For years, the legal industry has broadly accepted that bringing legal work in-house can save money and provide greater control for corporate legal departments. While this belief holds true, our analysis, based on financial and operational data from the ACC 2025 Law Department Management Benchmarking Survey, reveals a more nuanced picture.
We identify precisely where and how insourcing translates into quantifiable financial advantages, equipping legal leaders with the empirical insights needed to optimize their operational models, allocate resources effectively, and demonstrate tangible value to their organizations.
Takeaways
- Data is Key. The prevailing wisdom about insourcing driving cost savings is often based on assumption. Our report provides rigorous, quantitative analysis to back up the real financial benefits.
- Not All Insourcing is Equal. A broad-stroke approach to insourcing does not necessarily lead to savings. Our research shows no simple correlation between overall insourcing rates and total legal spend.
- Targeted Insourcing Drives Major Savings. Significant cost reductions are achieved by strategically insourcing specific, high-value legal work areas.

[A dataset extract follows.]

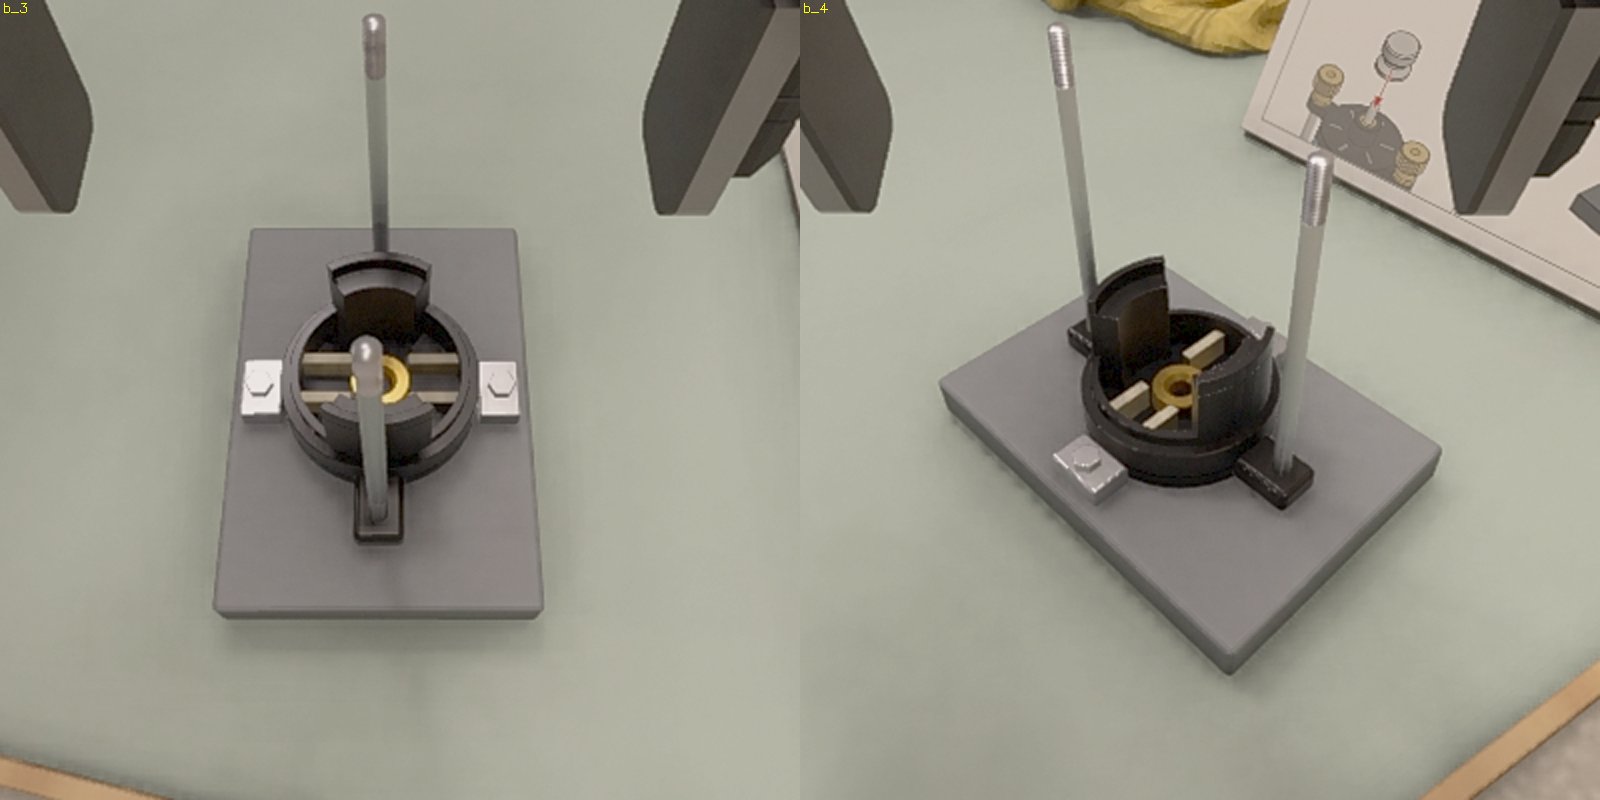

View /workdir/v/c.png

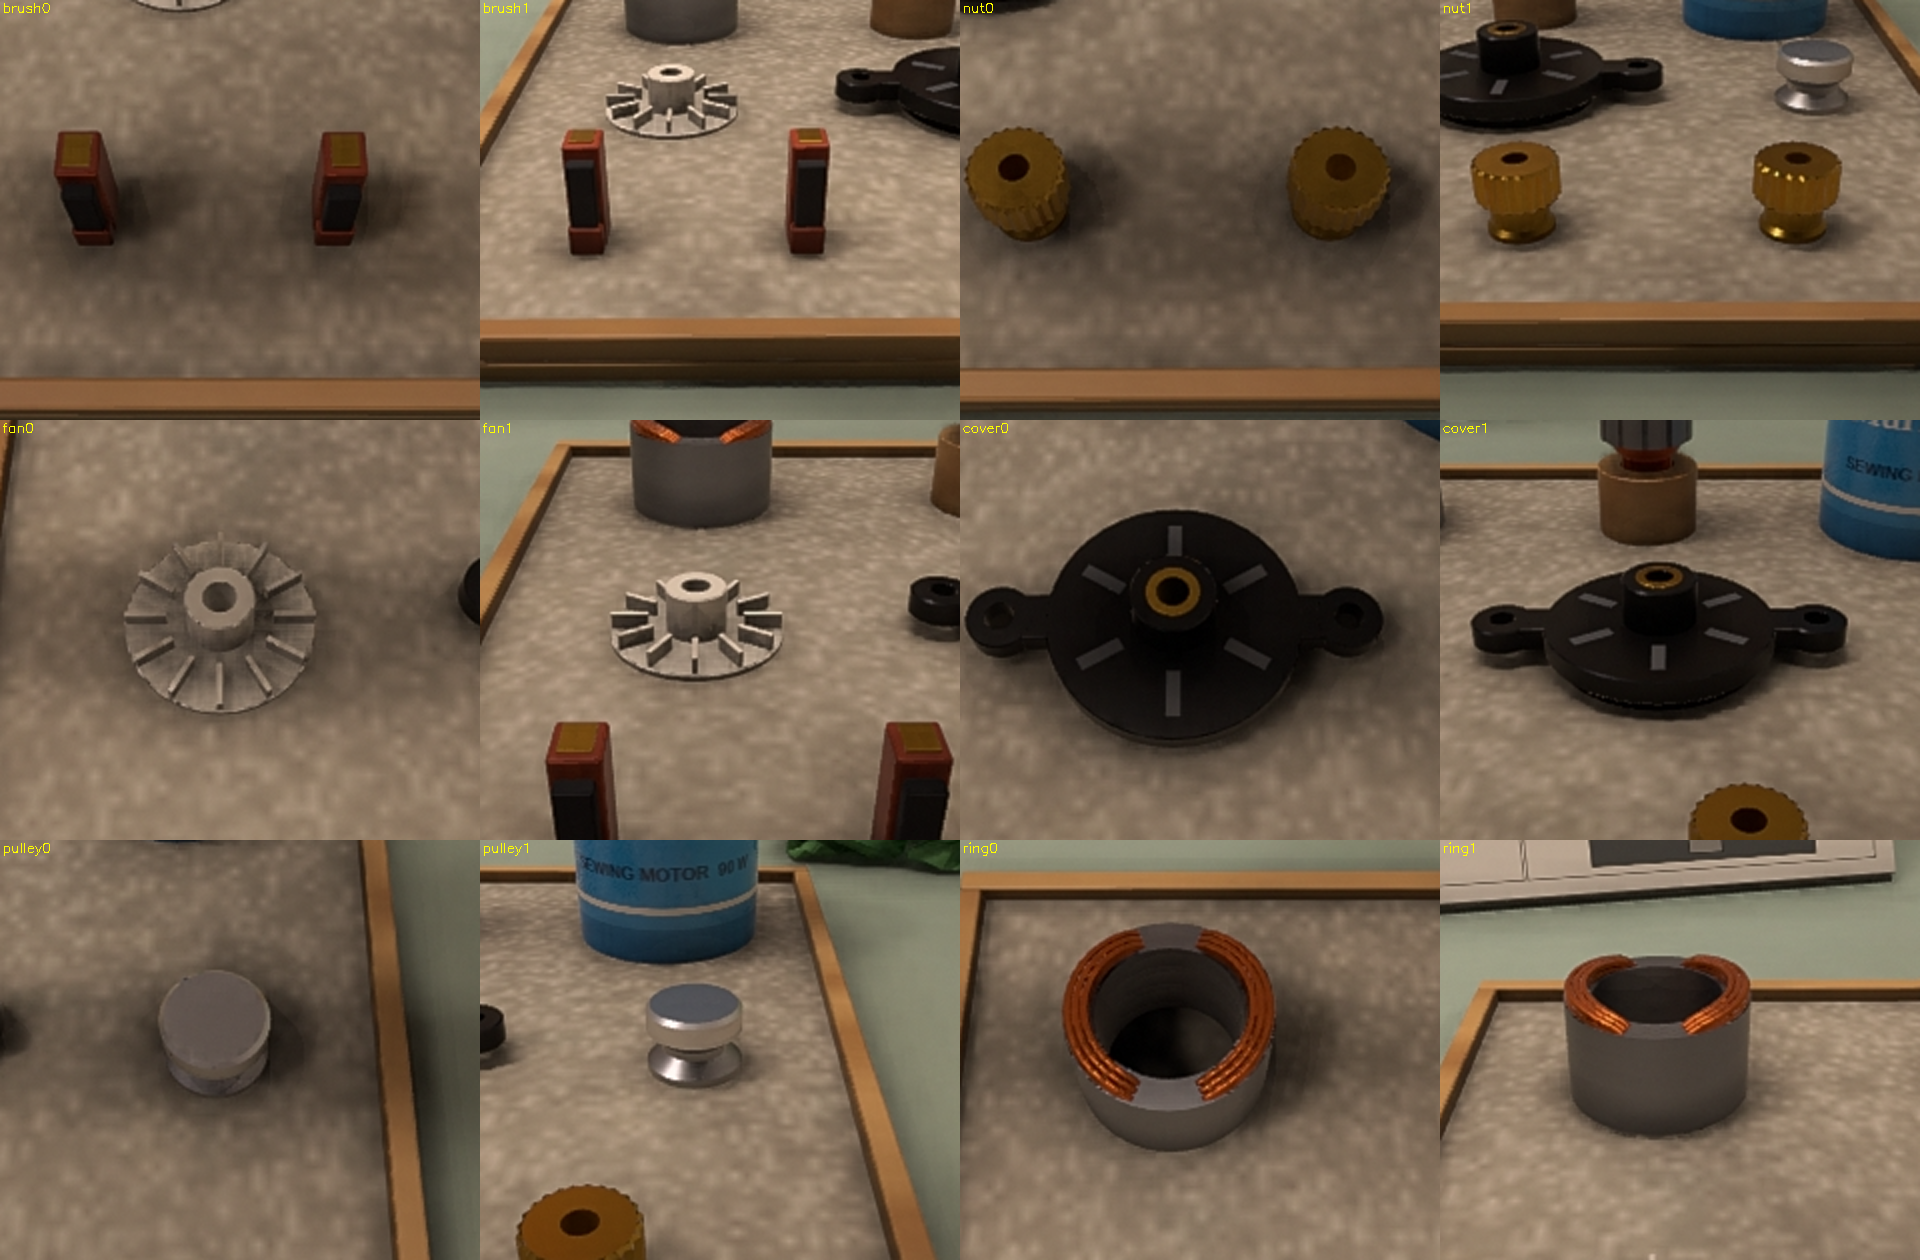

- Outside Counsel Spend is the Primary Lever. The substantial cost savings from targeted insourcing come primarily from a dramatic reduction in outside counsel expenditures. While internal operational costs may see a marginal increase, these are overwhelmingly offset.
- Empirical Evidence for Strategic Decisions. This report gives legal leaders the data-backed ammunition to identify precisely which legal work categories offer the greatest financial returns when brought in-house, justify internal growth and resource allocation to the C-suite, and optimize legal spend portfolios by building efficient hybrid models.